For me the doco made a few leaps that I couldn't quite see how they got there. But time is limited in these things.

CraigS
11-04-2011, 05:51 PM
Hi Shane;

I reckon 'twas a good documentary.

As far as I could see, everything presented, had solid mathematics backing it up. Alan Turing, Benoit Mandelbrot and Edward Lorenz were giants in the field, and I don't think any of their work has ever seriously been challenged. As such, what was presented definitely falls in the "Physical Reality" category.

I don't know much about the presenter, "Professor Jim Al-Khalili", but he seemed to ooze credibility, to me. There's a wiki page (http://en.wikipedia.org/wiki/Jim_Al-Khalili) giving a run down on who he is in the world of Theoretical Physics. Wiki also states of Al-Khalili:


Whilst I don't care much about his religious beliefs, I suppose the 'filters' he wears, are those associated with what he says he represents. (Always handy to know when listening to information such as this).

The following words/sequences have plenty of demonstrable mathematics backing them up:

i) Where the geese are flying in a flock (about 75% of the way through):


and then, right at the end:

ii) Inherently Unpredictable:


All solid stuff, well and truly embedded in "Physical Reality" because of the mathematical certainty backing it all up.

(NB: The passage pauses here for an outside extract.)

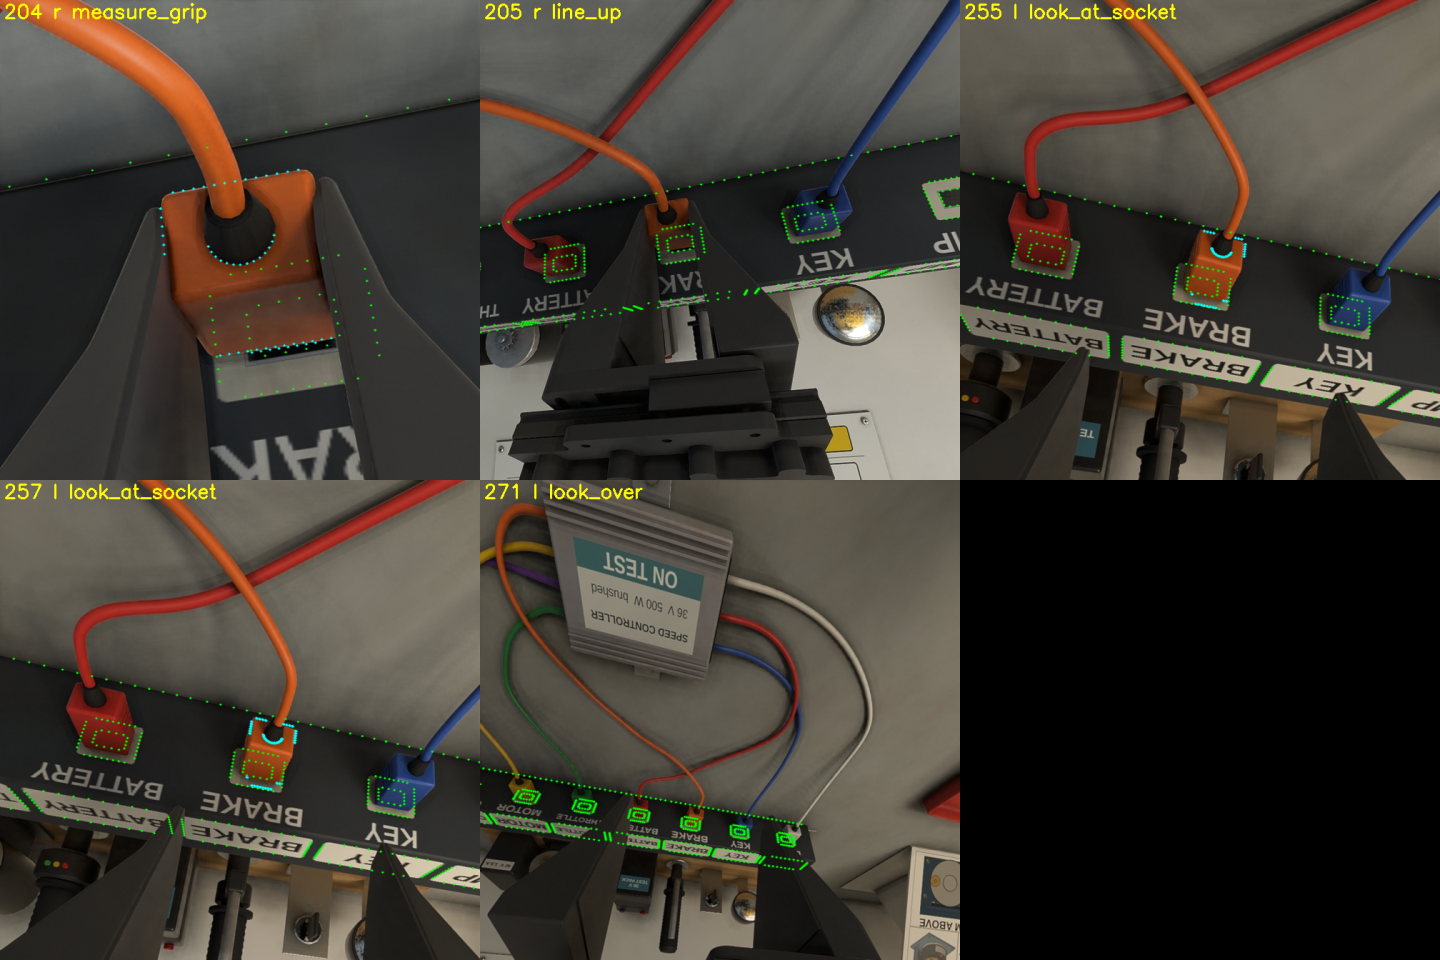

There's another documentary I've seen on the same topic ... its pretty old called "The Colours of Infinity", and it is more about Fractals and Benoit Mandelbrot. It might be on Youtube (I haven't looked).

Cheers

renormalised
11-04-2011, 09:39 PM
Are they?? I wonder.

renormalised
11-04-2011, 09:41 PM
Oh....BTW....don't you think Al Khalili looks a bit like Alexei Sale:):P

shane.mcneil
12-04-2011, 06:29 AM
Hi Carl, isn't the execution of the rule mindless? Or are you talking about the origin of it?

bartman
12-04-2011, 07:05 AM
After watching Warrens post (http://www.iceinspace.com.au/forum/showthread.php?t=74207&highlight=heads), I thought that Leonard Susskind was ( maybe is.....)............
LEON!!!!!!;)A theoretical physicist (http://en.wikipedia.org/wiki/Theoretical_physicist)in our midst..........cruzin our South West at his own leisure........:confused2::rolleyes :
hehehehe

Good on you Leon(ard)....:lol:
Bartman

renormalised
12-04-2011, 01:32 PM
The origin....and even if something is left to its own devices, no matter what its origin, it's never mindless.

CraigS
12-04-2011, 03:07 PM
.. and never predictable !

(I could say something about the sexes in this, but I'm in enough hot-water around here today ;) )

Cheers

renormalised
12-04-2011, 04:00 PM
Well, if you were a Kiwi, you'd say "yeah....they go to all parts of the ground and you never really know where":):P

shane.mcneil
12-04-2011, 06:32 PM
But surely a process that follows a simple formula is mindless. Like software on a compter, just following instructions. Or water flowing down a drain, it's behaviour is predictable but it doesn't know it is doing it.

mswhin63
12-04-2011, 07:57 PM
simple formula shown in the program does not add up to our life purely because the formula is an infinite feedback loop non-stop the matter what. Molecules normally are not infinite instead they are finite and consequently must stop and won't develop any further. Whole lot seems illogical.

Interesting programs though.

CraigS
12-04-2011, 08:12 PM
Ahhh .. where there seems to be illogic, is the place to begin searching !!